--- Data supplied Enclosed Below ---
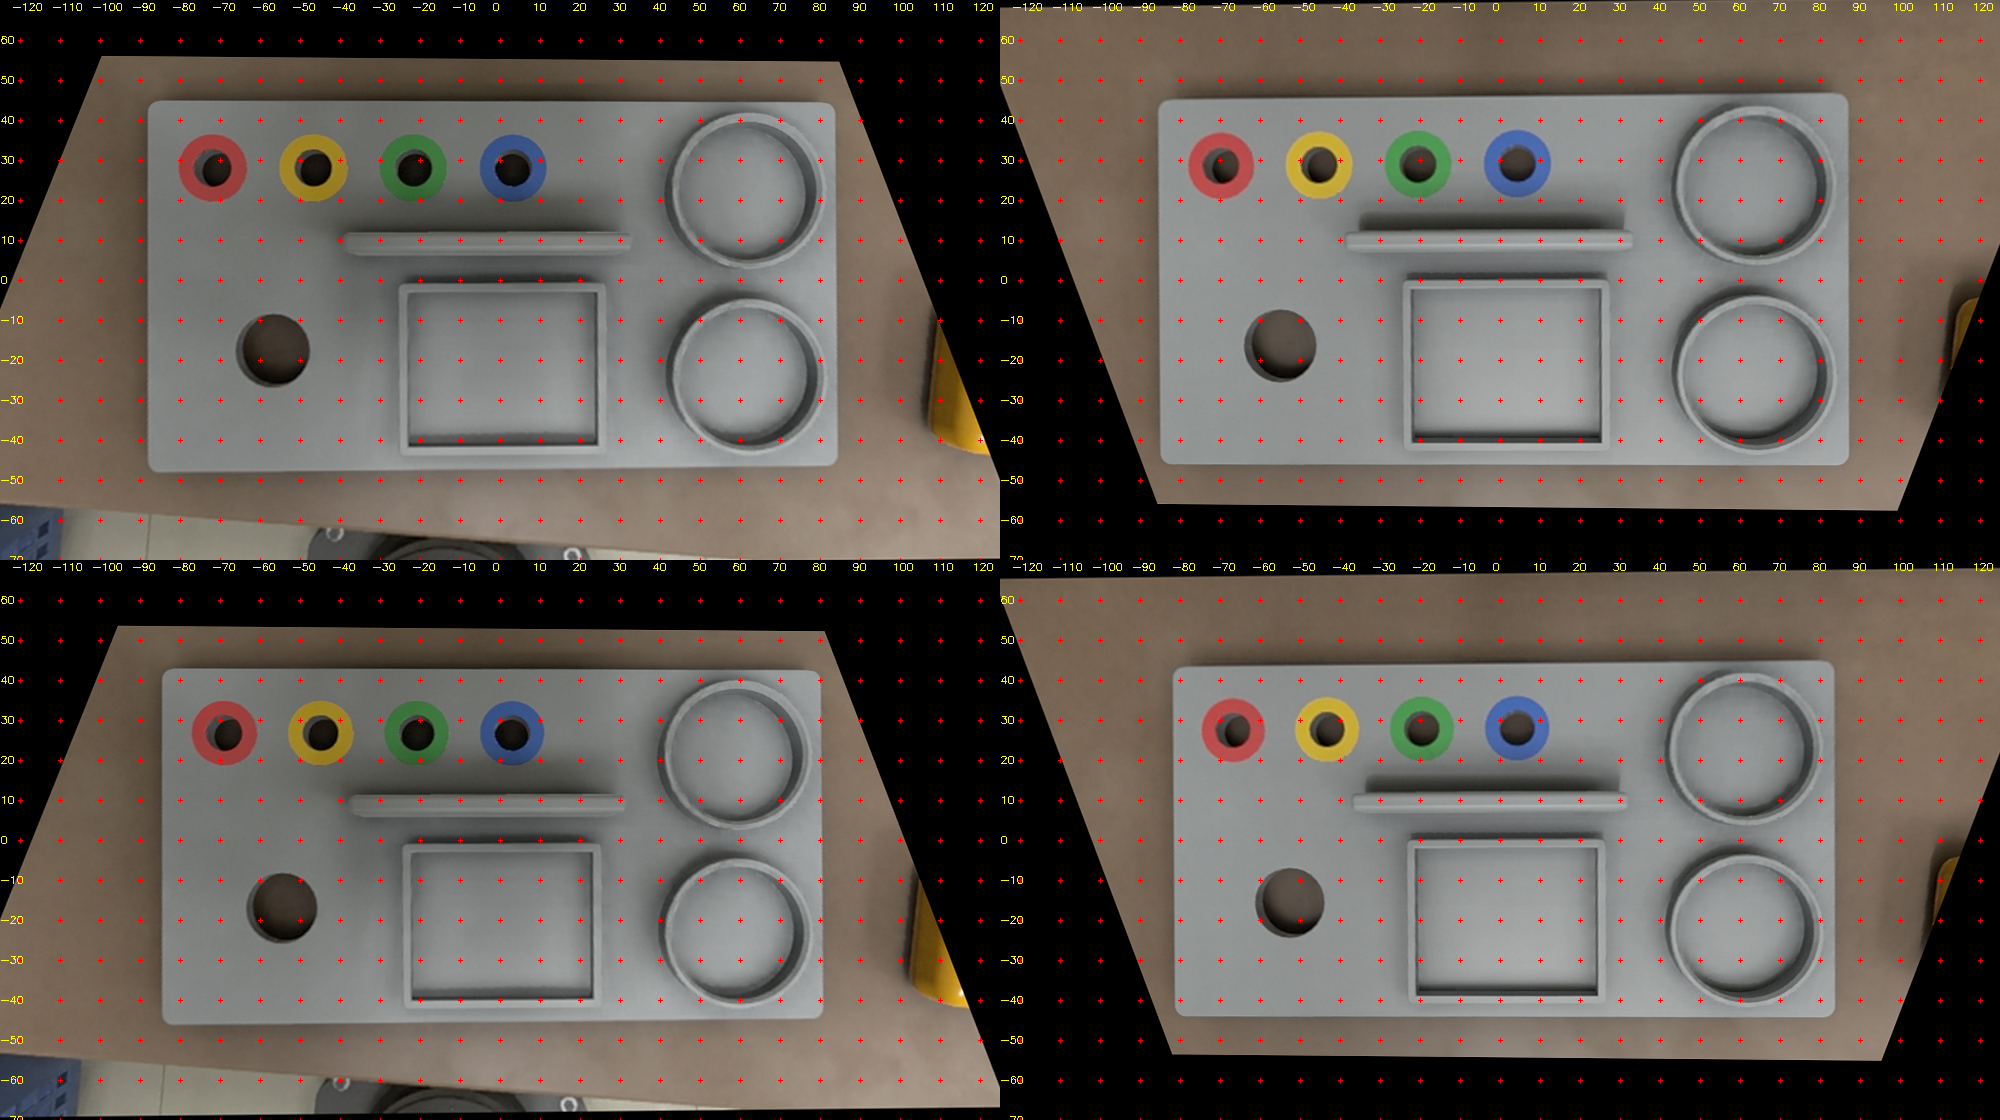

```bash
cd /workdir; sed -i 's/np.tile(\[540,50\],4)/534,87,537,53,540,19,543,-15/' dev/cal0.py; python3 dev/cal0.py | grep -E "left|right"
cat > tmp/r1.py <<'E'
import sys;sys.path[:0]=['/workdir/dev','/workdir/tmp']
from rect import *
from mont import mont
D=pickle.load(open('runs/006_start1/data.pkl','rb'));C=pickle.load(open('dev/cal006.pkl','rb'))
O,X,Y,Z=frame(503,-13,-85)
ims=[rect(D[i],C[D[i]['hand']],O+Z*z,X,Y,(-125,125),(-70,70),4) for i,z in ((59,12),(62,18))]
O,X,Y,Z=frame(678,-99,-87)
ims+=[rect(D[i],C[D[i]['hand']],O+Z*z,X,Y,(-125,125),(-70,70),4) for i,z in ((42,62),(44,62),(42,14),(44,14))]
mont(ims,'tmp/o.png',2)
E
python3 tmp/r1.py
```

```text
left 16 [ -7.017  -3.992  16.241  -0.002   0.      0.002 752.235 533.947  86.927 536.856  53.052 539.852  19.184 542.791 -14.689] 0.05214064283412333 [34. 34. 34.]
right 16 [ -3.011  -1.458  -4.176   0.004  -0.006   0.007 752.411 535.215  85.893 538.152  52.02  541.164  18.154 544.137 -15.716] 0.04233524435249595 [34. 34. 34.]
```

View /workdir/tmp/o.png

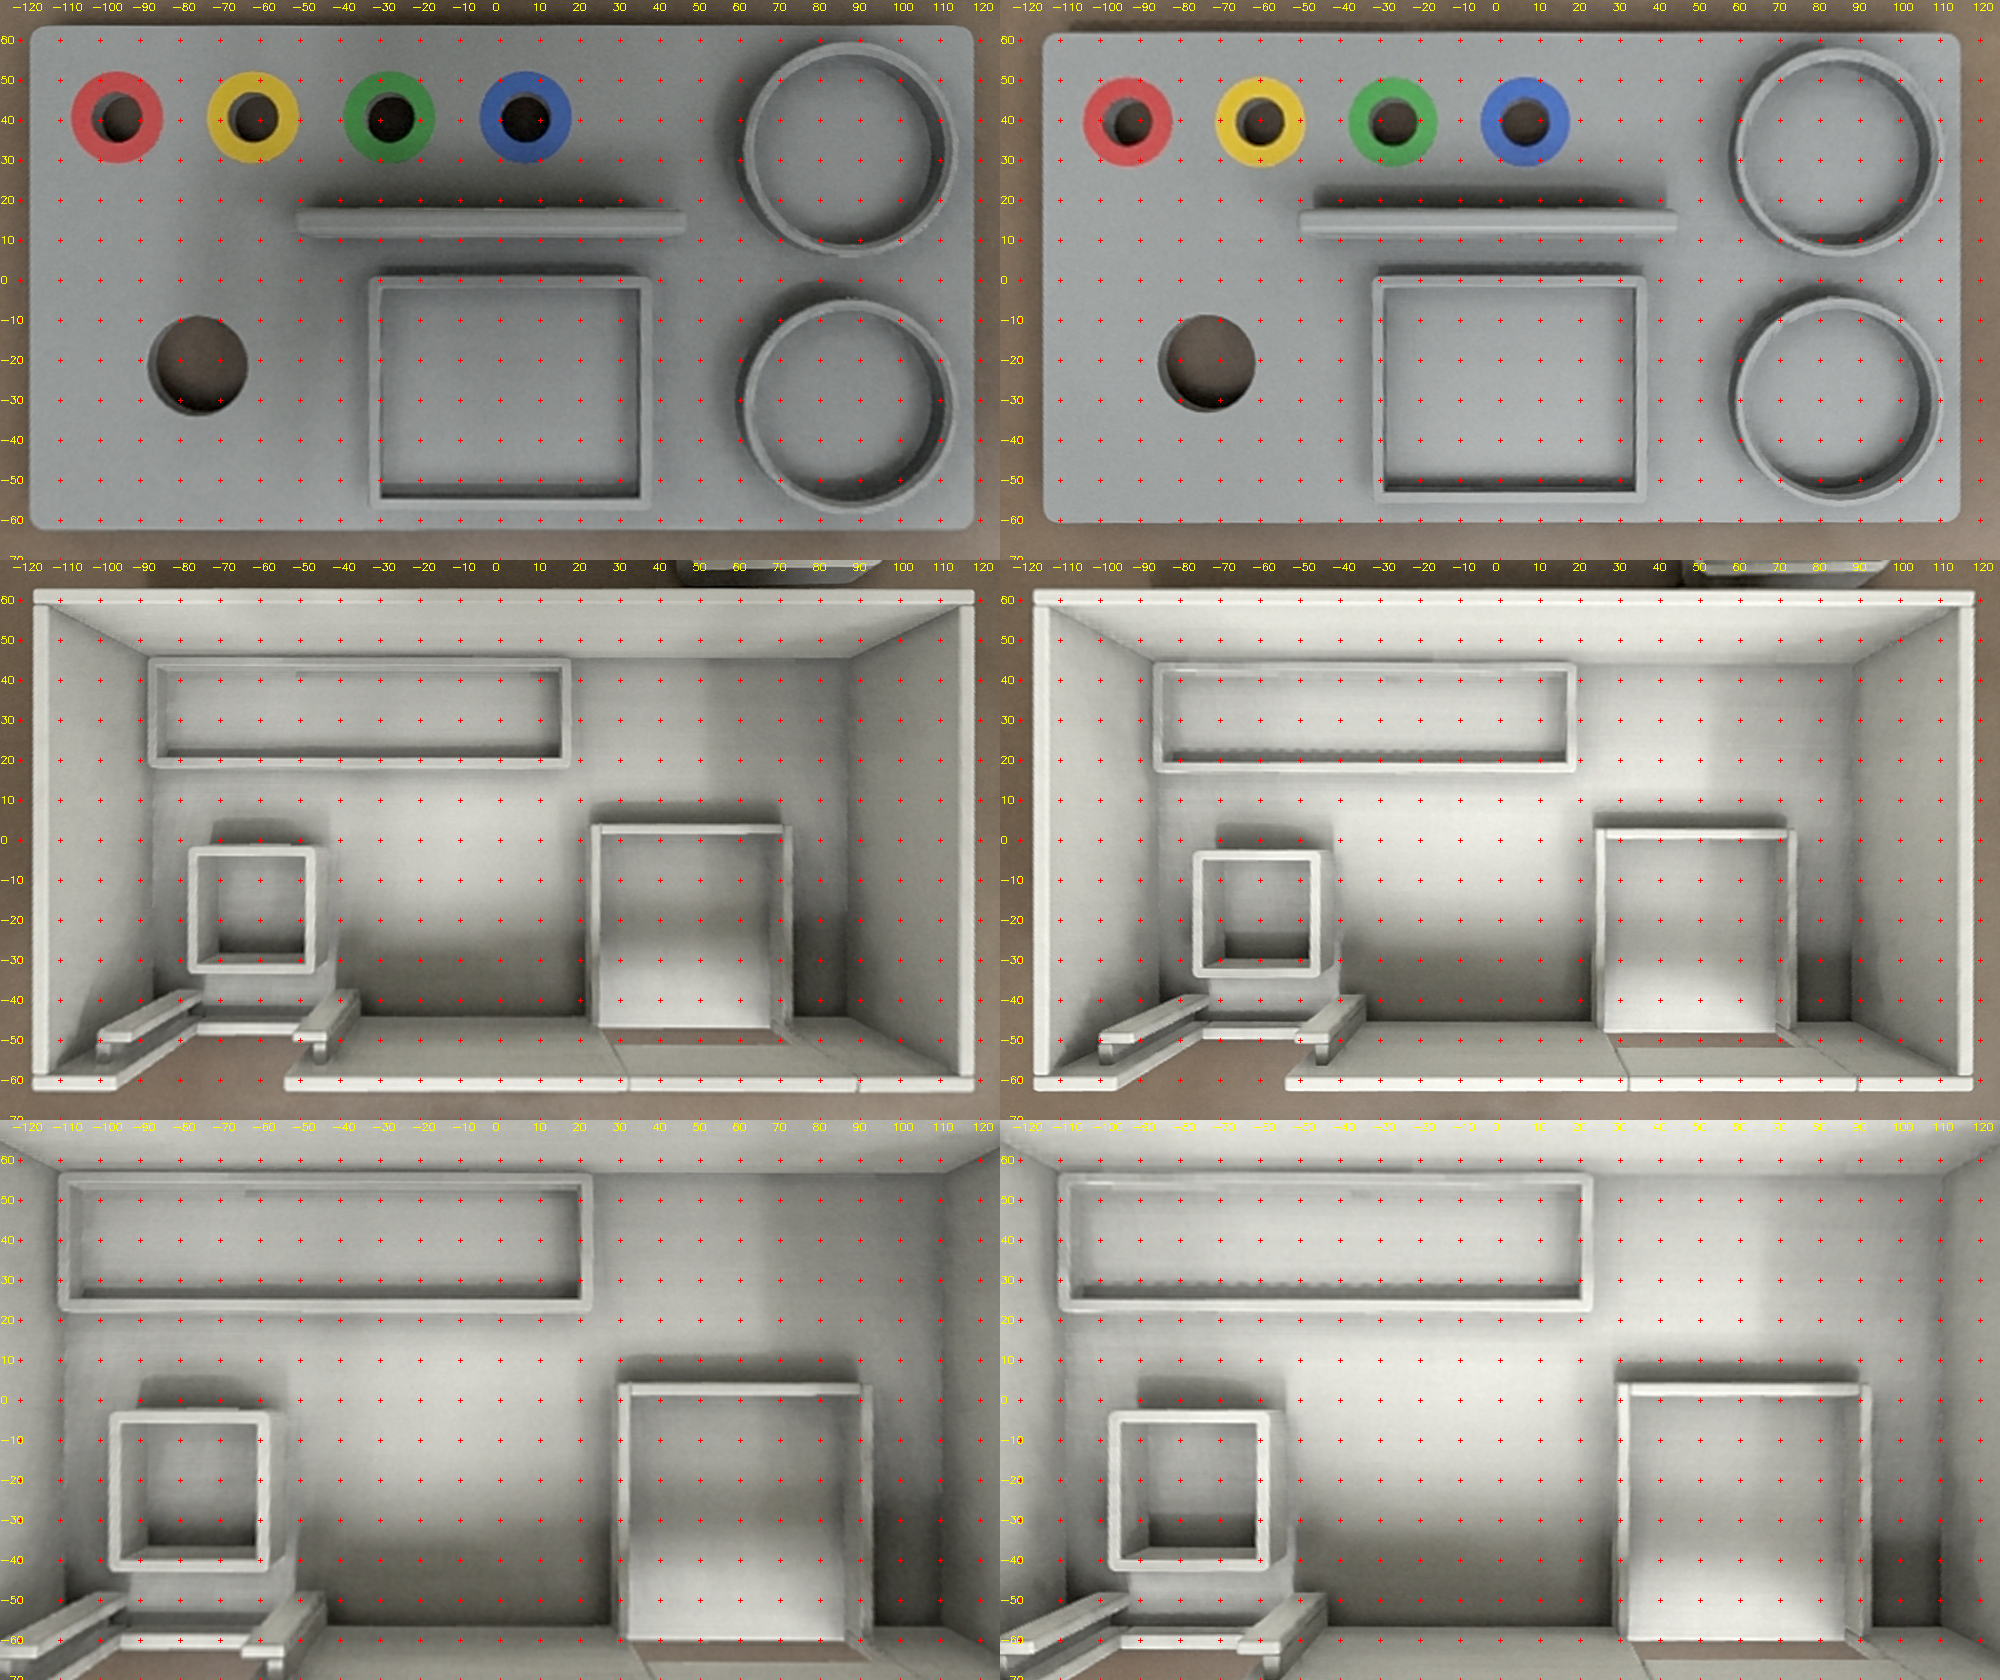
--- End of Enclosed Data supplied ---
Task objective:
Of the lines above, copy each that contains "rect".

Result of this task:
from rect import *
ims=[rect(D[i],C[D[i]['hand']],O+Z*z,X,Y,(-125,125),(-70,70),4) for i,z in ((59,12),(62,18))]
ims+=[rect(D[i],C[D[i]['hand']],O+Z*z,X,Y,(-125,125),(-70,70),4) for i,z in ((42,62),(44,62),(42,14),(44,14))]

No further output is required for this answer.